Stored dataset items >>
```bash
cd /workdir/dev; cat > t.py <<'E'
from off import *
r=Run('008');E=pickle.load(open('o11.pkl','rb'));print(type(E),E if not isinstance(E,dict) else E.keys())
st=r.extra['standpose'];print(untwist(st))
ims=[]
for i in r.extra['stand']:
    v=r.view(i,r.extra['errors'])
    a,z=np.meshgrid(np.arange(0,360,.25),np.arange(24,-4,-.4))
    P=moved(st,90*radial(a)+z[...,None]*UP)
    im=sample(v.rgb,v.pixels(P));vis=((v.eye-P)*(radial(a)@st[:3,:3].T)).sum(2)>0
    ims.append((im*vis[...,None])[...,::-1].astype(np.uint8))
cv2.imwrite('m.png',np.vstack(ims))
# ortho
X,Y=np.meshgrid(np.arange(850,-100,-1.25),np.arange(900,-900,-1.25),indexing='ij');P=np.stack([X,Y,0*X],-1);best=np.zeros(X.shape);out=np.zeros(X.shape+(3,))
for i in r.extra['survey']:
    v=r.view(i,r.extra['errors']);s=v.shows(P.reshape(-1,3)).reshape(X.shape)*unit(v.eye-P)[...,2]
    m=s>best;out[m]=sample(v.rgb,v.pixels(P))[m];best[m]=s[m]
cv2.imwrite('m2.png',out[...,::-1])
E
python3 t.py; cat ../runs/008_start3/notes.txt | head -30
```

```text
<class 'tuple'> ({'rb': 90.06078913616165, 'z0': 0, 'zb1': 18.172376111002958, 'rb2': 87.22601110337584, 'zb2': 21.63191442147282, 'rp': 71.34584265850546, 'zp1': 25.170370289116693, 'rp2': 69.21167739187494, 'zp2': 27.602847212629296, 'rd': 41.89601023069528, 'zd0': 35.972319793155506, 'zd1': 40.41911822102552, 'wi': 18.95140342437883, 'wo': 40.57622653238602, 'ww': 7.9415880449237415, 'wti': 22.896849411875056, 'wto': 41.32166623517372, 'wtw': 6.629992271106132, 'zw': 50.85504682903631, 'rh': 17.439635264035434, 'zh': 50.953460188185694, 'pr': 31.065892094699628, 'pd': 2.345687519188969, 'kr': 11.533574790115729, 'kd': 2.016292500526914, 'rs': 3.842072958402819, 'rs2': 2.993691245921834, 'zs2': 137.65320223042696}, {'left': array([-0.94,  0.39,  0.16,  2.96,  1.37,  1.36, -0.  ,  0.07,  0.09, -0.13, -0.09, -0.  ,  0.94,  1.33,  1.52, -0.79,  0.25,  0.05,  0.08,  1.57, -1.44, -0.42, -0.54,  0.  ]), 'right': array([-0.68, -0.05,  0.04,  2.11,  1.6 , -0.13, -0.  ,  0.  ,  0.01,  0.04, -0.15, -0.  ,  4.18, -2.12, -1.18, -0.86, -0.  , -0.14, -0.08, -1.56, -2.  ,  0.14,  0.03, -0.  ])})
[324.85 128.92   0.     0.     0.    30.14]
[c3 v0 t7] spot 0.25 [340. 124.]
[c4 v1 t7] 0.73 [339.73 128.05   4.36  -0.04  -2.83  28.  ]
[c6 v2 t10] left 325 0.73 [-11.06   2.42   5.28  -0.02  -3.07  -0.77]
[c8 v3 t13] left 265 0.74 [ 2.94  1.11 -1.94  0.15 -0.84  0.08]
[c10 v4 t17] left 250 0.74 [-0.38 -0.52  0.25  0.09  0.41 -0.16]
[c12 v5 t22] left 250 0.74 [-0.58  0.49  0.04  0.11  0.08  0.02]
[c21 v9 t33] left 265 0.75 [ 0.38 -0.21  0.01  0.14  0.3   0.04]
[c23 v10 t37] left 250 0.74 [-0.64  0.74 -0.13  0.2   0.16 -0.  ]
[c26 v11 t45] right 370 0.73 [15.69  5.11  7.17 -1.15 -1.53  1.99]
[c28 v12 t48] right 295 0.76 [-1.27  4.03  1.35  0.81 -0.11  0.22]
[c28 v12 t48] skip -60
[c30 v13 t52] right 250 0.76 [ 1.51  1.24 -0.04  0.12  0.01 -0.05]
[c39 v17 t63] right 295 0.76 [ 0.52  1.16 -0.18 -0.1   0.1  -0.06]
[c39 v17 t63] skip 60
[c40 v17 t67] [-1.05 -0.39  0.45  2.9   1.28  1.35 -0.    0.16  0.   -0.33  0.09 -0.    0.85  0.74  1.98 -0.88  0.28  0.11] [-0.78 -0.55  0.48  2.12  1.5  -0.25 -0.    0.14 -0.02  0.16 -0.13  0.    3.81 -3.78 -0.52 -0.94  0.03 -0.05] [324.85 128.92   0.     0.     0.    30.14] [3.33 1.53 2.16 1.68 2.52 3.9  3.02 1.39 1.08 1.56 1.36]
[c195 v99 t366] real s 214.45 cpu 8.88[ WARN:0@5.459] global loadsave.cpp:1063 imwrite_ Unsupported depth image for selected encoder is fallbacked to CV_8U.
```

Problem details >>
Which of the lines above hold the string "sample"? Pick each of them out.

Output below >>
    im=sample(v.rgb,v.pixels(P));vis=((v.eye-P)*(radial(a)@st[:3,:3].T)).sum(2)>0
    m=s>best;out[m]=sample(v.rgb,v.pixels(P))[m];best[m]=s[m]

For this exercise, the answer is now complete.